A last note: My Prius starts up just fine on a cold day and drives immediately. Too bad that technology has been lost to us, but thank god we get it back before the next time a space ship needs to escape quickly from something, because I guarantee that this "engine takes 30 minutes to heat up or we go back in time" issue never comes up again.
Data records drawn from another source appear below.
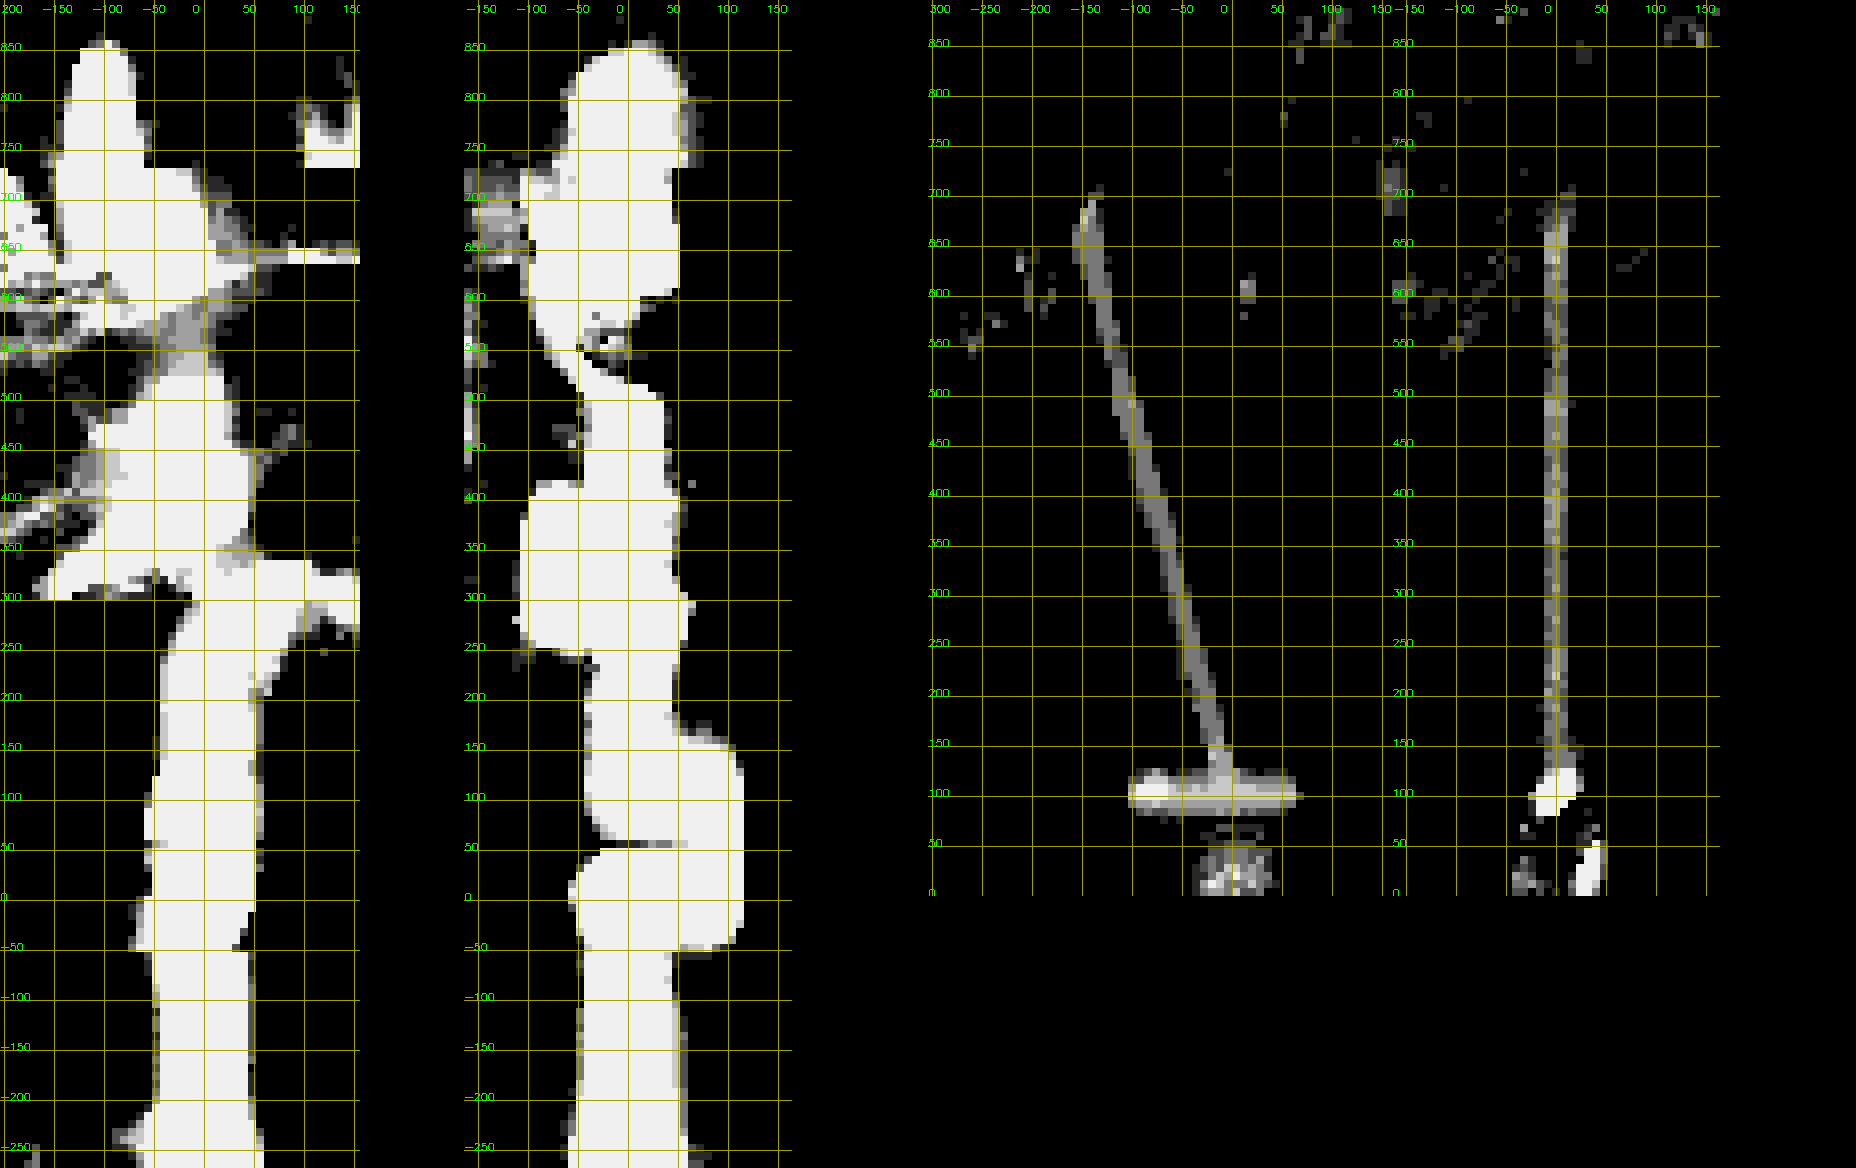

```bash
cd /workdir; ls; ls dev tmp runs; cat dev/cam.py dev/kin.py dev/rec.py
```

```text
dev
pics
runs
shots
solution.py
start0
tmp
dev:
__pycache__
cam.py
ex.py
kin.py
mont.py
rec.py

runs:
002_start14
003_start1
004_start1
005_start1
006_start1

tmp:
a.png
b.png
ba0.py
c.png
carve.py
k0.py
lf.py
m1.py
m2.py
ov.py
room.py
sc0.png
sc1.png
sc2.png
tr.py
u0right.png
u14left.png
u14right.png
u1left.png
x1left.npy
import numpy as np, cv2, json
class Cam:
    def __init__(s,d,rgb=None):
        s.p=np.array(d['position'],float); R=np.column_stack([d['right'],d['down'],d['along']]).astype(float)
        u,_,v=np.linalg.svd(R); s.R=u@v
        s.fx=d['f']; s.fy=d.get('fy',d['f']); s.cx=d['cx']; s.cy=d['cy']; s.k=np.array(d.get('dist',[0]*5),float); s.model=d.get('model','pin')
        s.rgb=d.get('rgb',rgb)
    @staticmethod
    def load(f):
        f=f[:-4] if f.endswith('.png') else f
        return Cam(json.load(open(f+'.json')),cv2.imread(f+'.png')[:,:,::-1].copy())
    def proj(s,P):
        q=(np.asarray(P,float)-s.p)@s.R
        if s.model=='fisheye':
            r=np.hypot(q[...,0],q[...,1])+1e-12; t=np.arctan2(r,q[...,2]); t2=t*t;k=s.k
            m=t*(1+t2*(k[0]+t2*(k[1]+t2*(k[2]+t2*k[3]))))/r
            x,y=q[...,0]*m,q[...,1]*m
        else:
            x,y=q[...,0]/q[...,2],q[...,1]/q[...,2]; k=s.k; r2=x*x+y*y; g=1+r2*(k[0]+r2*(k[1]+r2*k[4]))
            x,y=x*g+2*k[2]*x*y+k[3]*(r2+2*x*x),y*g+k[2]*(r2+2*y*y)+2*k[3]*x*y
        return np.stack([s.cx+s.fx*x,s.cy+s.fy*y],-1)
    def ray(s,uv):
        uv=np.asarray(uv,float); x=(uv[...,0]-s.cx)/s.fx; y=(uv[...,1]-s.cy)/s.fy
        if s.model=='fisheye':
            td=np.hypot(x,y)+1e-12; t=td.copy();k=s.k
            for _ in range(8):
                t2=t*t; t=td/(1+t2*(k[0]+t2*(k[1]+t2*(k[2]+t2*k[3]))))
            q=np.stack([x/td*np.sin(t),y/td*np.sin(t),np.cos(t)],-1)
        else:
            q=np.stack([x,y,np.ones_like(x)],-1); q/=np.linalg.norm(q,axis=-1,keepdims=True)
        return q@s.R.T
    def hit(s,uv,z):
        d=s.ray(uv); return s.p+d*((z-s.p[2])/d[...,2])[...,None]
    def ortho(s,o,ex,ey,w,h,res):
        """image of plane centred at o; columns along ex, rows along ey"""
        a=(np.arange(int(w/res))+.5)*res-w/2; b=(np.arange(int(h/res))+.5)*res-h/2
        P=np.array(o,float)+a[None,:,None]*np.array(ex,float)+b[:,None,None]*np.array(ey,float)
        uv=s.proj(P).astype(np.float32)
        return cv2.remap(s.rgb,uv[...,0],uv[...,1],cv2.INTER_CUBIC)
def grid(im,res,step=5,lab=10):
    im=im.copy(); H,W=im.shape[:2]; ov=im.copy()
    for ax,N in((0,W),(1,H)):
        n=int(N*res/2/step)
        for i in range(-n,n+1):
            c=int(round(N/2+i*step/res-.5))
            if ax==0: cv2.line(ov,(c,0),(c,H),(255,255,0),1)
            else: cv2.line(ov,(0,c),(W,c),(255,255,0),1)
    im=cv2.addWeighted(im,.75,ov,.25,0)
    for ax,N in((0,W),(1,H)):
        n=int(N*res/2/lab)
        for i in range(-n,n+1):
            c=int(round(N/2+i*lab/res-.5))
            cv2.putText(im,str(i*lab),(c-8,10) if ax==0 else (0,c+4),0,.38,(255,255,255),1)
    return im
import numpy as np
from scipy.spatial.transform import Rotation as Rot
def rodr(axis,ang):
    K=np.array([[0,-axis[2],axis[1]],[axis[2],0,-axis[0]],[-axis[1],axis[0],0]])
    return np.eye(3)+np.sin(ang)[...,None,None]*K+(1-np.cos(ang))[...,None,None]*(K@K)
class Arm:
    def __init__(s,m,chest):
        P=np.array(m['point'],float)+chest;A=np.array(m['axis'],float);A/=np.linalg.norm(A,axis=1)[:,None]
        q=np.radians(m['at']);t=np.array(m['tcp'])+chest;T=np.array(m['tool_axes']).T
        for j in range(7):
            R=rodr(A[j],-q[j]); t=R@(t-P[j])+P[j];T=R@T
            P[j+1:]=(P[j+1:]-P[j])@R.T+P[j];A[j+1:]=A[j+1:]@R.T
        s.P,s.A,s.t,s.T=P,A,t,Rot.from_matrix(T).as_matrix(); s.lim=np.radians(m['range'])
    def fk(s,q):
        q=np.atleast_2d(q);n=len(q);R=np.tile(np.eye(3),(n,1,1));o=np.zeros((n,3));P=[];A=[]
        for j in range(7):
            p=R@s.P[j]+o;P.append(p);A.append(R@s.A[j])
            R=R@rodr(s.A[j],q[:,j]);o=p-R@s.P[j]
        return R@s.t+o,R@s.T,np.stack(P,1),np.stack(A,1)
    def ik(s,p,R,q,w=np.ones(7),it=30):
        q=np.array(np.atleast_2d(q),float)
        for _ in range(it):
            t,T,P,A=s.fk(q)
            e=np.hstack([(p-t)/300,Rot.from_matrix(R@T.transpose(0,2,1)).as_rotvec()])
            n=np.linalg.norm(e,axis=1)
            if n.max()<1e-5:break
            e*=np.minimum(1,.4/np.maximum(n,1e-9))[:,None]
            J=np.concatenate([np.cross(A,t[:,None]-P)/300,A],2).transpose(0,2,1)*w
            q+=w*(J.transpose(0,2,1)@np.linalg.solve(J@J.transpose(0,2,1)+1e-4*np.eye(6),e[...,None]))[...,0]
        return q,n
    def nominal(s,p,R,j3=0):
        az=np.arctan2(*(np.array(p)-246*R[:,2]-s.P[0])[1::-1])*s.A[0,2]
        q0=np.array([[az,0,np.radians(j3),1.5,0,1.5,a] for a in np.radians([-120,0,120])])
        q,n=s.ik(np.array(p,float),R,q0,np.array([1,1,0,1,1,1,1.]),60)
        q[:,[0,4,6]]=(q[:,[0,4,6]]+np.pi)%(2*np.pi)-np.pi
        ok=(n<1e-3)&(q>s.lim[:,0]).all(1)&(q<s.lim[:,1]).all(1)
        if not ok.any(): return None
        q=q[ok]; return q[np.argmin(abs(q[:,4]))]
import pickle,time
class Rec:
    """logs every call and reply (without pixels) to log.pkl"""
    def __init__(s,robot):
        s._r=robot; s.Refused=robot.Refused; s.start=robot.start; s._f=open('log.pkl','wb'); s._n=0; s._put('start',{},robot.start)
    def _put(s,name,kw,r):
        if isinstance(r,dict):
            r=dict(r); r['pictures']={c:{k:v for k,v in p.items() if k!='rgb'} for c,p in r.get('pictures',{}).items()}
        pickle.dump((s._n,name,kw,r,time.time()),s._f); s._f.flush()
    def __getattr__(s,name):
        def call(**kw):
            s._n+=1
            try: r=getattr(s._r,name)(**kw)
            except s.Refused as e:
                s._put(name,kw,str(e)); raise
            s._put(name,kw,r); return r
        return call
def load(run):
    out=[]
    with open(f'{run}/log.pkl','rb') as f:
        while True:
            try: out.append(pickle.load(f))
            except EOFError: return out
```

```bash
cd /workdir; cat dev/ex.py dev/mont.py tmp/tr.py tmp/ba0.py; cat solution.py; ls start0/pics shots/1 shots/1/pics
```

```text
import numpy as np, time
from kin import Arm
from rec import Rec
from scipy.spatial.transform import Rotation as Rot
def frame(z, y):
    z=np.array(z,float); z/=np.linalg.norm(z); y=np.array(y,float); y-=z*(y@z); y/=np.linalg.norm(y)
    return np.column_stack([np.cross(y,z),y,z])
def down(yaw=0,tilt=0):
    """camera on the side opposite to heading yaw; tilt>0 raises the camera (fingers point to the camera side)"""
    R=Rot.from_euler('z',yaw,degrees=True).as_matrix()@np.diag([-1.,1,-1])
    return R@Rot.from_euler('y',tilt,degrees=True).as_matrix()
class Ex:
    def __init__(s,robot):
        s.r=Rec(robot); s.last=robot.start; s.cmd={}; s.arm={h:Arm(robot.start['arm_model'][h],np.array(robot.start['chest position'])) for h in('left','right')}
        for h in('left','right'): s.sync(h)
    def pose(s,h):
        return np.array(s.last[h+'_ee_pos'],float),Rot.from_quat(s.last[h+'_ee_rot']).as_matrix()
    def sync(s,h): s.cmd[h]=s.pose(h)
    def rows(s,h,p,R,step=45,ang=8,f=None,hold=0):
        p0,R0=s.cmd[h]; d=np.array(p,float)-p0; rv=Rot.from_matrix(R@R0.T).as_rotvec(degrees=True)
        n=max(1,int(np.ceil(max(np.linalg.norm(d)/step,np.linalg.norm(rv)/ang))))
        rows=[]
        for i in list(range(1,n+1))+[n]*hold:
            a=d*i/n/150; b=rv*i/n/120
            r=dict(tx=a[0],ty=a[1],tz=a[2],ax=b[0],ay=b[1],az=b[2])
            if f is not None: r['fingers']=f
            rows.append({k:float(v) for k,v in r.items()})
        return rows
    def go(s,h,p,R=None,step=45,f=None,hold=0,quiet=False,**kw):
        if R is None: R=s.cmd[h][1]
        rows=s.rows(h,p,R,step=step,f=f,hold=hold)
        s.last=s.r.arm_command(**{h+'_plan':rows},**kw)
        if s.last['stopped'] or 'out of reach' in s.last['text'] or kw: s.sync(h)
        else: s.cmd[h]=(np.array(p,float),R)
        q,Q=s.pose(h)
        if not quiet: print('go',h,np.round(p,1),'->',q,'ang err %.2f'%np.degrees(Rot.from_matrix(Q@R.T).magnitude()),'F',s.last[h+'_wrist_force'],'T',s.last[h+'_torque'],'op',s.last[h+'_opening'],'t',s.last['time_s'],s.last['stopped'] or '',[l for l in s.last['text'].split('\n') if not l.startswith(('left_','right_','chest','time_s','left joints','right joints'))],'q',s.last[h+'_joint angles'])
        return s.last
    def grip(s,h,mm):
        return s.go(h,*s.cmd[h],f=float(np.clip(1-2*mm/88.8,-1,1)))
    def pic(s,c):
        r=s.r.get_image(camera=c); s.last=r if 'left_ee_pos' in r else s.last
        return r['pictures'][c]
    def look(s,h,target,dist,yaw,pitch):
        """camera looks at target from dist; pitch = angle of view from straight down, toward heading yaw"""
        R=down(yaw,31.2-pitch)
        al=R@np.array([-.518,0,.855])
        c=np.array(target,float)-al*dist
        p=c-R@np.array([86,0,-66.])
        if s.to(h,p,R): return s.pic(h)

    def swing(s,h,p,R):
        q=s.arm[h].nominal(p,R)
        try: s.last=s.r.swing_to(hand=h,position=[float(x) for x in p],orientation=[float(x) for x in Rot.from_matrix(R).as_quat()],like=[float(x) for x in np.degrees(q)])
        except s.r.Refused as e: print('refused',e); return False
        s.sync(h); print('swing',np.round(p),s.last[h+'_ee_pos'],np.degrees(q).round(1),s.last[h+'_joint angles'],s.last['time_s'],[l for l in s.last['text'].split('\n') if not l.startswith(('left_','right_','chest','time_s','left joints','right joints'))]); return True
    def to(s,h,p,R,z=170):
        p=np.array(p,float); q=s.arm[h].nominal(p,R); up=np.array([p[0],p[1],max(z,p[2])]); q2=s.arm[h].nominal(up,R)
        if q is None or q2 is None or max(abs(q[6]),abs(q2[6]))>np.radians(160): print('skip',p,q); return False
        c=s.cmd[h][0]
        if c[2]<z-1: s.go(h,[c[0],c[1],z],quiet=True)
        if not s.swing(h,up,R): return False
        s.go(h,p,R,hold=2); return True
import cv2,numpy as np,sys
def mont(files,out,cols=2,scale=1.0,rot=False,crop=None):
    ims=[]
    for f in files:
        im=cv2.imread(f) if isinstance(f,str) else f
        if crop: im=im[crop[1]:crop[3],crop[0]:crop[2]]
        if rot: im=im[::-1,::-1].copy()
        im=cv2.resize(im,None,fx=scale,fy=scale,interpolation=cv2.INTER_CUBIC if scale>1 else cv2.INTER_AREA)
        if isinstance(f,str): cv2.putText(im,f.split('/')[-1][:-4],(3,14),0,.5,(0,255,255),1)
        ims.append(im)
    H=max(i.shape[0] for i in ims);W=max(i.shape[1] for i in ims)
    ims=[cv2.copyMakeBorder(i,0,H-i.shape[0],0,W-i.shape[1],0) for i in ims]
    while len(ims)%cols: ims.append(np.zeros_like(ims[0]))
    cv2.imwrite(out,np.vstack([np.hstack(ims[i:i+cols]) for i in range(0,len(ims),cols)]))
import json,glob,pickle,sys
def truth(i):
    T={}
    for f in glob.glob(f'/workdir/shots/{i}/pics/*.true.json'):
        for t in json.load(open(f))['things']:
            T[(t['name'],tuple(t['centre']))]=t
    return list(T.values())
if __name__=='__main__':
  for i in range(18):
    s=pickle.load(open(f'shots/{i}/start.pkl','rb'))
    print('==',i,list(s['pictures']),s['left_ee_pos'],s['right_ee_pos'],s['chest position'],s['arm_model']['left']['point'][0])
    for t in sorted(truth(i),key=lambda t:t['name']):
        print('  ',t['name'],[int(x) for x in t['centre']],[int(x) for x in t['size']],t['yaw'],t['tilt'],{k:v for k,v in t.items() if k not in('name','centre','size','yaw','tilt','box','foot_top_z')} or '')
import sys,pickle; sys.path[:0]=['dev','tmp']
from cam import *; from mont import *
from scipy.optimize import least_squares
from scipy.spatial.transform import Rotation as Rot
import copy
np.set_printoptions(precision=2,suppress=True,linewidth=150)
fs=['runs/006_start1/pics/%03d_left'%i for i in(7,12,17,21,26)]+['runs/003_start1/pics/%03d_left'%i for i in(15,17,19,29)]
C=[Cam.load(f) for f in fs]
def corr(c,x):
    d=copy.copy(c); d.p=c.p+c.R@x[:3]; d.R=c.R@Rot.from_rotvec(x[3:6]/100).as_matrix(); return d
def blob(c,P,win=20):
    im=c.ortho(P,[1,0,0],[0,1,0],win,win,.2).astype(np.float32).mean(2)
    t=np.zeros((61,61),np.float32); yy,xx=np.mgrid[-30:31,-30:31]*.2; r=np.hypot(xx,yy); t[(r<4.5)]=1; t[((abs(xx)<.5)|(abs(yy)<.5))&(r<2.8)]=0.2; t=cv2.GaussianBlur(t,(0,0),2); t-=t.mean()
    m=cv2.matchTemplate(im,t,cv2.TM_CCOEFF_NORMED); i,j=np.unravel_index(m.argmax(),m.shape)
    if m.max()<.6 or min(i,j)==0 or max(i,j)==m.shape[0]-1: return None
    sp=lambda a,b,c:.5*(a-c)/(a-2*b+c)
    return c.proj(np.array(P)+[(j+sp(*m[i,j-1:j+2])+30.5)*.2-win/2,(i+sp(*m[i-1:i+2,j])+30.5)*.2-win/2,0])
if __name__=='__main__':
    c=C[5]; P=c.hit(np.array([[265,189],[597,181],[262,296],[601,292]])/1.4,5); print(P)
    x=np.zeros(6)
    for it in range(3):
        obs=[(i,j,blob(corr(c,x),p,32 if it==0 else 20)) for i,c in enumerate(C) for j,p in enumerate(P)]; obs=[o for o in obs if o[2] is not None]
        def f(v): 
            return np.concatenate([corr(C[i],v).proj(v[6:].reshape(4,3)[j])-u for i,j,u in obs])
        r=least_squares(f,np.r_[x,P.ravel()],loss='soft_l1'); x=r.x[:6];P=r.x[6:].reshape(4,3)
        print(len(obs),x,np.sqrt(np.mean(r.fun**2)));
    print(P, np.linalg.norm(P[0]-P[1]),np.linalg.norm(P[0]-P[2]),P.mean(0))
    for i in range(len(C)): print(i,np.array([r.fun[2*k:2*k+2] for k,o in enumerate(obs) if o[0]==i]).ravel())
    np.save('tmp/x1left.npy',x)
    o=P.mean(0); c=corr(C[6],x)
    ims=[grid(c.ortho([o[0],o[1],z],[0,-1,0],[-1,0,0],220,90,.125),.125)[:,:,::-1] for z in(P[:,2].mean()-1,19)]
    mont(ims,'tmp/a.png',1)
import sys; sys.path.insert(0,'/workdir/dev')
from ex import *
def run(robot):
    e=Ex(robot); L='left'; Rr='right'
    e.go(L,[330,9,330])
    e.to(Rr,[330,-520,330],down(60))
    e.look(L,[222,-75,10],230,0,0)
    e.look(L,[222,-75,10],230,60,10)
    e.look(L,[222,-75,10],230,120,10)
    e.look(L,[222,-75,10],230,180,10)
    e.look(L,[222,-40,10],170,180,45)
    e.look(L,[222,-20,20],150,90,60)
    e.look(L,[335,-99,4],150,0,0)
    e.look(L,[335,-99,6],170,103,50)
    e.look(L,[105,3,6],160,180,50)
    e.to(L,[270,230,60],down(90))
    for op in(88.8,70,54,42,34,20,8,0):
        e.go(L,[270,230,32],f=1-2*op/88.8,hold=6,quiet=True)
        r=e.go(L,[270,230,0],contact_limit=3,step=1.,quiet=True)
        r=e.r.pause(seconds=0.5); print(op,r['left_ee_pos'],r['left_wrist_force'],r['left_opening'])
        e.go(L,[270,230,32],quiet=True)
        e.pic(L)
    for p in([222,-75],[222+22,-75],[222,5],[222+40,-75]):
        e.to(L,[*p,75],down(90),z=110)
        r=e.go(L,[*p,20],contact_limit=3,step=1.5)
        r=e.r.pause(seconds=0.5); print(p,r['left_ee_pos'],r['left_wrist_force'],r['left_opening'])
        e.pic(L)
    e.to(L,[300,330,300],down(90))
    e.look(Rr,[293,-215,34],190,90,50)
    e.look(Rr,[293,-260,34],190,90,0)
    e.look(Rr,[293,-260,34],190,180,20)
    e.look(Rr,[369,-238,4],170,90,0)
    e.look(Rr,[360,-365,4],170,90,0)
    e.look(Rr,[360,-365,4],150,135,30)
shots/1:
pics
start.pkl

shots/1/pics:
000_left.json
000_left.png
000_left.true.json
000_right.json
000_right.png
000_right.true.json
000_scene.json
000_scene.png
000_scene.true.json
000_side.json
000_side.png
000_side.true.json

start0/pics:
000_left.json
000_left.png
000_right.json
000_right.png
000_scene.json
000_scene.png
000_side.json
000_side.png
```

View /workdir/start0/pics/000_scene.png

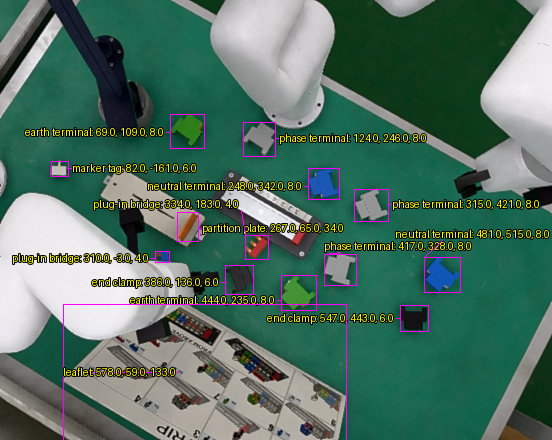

Star Trek Episode 3: Where no Man has Gone Before

The other pilot.
This episode introduced some characters, but they obviously had not yet figured out exactly who would be doing what. McCoy, for example was still replaced by a random old guy. A different old guy, I must point out, than the last "other doctor."
The premise of this episode is that some people have ESP. When these people pass through purple clouds, they get pushed over and then become super powered, presumably as a "sorry I pushed you over" gift from the cloud.
The episode begins with Kirk knowing that a ship that passed through this cloud in the past was destroyed, but only after the captain got crazy obsessed with ESP. For some reason, he decides to follow suit and go through the cloud, perhaps because he cannot handle the curiosity. We introduce a character which I would expect to be recurring if this were the actual first episode: the psychiatrist. I don't remember her name. Her death would be slightly shocking if this episode aired first, so I give a tip of my hat to the writers.
We find out that ESP is an accepted characteristic of some humans in the future and that she is one of those people. She's not nearly as psychic though, as Kirk's good buddy (whose name I have also forgotten). I will henceforth call them ESP guy and ESP girl.
ESP guy gets pushed over really hard by the cloud, so he gets to chill in sick bay while he gets his super powers and learns to use and enjoy them. ESP girl spends her time fawning over him, because she has not yet gotten her super powers.
Spock suggests marooning ESP guy on a mining planet and when Kirk says no he suggests the alternative of killing him instead. Kirk must feel like this puts everything in perspective, because he comes around on the marooning idea.
This scene brings me to a huge pet peeve. *See below.
Like Charlie, I can only side with ESP guy here:
He never does anything bad until they force him. He just sits in his hospital bed for days getting exited about the cool stuff that he can do. When Kirk comes by, he wants to chat and show off. He is talking with his friend, as a friend. Eventually, he reads the minds of the people in the room with him and discovers that they want him dead or abandoned.This only bugs him a little, considering.
He is maybe a tiny bit cocky, and he might not be as polite as one could hope, but remember, they want him dead. He does not harm anyone until they lock him up on a deserted planet to be abandoned. He then blasts himself out, trying not to kill anyone, but he did JUST get these powers, so cut him some slack.
ESP couple run off onto the planet to make their lives in seclusion, but Kirk won't have it. He grabs a gun and chases them down. The claim has been made that this is the next step in human evolution. There is even a breeding pair that they could just leave here and wait to see what happens next. Kirk sees to it that they are both dead.
Who's the bad guy?

Pet Peeves and Inconsistencies:
  • ESP girl gains her powers late because she does not test as high for ESP as ESP guy does. Shouldn't this mean that people who test even lower than her would gain powers even later. Shouldn't they be at least worried and looking into this?
  • *Kirk is constantly (throughout the series) accusing Spock of being insensitive and requesting that he pretend to emote like a human. Spock is extremely tolerant of this. I would find it pretty annoying if every time I pointed out that someone had to act fast or face inevitable peril, I was reprimanded for not wasting time and forced to watch them waste time on an activity which I saw as completely needless. Spock says "here do this" and then someone says "Spock can't you sit around and fret with the rest of us before pointing out the best course of action for everyone?"
  • Spock admits that an ancestor married a human female. Is this him downplaying the connection, or am I misremembering that by ancestor he means father?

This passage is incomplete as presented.